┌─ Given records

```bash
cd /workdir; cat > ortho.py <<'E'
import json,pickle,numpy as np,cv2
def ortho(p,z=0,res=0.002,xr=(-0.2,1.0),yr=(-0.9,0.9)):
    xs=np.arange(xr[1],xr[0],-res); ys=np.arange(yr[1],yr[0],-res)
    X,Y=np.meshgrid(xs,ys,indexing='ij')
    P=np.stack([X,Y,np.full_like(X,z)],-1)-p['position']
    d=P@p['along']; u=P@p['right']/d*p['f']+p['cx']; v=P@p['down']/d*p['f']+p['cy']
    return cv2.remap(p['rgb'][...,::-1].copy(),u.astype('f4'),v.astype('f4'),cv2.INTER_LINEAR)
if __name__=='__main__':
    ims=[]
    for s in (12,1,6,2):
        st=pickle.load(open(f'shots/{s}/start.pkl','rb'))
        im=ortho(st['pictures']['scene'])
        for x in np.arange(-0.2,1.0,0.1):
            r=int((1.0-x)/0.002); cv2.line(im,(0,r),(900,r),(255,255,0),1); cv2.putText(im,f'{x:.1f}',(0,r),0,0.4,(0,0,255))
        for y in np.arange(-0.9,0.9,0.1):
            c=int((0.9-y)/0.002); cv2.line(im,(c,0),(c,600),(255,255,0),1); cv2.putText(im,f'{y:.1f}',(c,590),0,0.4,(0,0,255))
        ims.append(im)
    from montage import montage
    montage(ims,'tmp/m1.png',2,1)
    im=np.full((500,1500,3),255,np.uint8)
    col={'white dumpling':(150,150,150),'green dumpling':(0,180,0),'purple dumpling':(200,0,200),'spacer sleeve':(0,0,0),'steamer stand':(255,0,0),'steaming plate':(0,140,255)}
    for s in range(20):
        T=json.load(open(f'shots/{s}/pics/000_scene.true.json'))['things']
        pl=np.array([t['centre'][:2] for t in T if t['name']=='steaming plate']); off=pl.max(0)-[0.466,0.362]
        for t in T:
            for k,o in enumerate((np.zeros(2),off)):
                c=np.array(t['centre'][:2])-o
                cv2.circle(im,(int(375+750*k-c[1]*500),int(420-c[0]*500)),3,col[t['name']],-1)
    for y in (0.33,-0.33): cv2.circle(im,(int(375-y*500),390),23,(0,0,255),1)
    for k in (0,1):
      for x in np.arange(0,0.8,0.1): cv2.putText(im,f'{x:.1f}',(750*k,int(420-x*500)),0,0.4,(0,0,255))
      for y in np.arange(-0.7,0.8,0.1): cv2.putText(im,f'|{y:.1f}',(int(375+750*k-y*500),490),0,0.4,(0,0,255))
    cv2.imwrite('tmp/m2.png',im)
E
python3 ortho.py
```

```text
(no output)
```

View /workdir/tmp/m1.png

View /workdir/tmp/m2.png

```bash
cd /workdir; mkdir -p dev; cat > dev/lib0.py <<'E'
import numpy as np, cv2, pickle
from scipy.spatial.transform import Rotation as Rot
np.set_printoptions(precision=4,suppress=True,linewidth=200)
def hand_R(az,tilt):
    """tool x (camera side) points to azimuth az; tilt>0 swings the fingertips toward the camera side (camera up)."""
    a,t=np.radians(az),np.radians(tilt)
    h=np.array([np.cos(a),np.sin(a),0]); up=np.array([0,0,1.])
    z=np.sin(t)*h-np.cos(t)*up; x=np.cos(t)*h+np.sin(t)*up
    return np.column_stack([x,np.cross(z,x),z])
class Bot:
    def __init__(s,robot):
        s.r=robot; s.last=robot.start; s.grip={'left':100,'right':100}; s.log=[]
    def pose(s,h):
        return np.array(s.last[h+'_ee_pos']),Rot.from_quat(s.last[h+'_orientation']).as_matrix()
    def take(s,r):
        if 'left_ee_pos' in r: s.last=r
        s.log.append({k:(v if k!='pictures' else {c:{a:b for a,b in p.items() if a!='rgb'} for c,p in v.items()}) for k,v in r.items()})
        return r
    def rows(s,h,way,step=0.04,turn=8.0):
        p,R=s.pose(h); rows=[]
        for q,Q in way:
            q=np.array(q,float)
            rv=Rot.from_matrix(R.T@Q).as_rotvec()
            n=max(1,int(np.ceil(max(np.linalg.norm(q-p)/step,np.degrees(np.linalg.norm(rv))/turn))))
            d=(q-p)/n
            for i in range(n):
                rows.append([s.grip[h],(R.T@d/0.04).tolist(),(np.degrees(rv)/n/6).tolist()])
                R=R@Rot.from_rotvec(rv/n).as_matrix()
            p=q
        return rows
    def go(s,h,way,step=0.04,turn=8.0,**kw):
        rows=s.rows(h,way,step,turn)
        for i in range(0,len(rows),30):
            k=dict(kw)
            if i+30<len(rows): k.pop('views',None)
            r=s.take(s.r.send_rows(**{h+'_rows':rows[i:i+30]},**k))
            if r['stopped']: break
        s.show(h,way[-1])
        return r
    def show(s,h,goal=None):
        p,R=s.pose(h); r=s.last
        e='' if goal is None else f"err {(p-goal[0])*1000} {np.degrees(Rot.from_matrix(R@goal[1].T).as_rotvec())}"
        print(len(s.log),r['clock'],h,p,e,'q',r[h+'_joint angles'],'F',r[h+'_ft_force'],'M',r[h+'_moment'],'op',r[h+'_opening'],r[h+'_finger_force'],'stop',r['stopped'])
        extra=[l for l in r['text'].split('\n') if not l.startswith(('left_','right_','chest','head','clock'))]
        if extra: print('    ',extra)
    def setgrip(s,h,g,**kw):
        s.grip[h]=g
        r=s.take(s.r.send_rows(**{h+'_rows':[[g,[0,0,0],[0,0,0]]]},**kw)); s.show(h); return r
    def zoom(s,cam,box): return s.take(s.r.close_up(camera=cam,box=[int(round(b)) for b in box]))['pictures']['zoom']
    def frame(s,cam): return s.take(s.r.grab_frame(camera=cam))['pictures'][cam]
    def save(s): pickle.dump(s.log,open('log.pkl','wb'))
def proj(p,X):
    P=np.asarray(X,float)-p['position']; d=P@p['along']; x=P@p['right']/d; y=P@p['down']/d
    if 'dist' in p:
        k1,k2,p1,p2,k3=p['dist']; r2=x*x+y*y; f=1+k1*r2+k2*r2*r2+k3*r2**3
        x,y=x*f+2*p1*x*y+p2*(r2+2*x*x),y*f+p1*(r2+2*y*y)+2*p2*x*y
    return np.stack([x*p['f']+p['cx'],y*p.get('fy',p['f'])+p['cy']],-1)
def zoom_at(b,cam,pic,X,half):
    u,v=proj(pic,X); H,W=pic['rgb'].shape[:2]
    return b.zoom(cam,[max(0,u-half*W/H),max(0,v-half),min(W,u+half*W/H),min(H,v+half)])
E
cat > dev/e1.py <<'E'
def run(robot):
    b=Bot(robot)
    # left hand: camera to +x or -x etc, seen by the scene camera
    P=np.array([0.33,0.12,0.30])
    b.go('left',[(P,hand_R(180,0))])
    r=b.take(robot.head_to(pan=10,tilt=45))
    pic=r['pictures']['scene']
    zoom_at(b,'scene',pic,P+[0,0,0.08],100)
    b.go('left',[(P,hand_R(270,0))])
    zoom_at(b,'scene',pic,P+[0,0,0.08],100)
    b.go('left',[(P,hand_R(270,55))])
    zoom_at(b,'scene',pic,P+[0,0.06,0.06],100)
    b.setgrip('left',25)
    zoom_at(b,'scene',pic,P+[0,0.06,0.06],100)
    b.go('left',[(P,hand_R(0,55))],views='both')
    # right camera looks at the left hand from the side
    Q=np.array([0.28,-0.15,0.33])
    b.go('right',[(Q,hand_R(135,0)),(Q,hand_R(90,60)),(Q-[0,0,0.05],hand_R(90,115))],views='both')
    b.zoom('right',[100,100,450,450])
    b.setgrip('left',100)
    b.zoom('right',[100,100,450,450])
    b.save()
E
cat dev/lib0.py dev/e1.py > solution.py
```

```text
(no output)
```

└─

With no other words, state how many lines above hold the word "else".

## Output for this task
2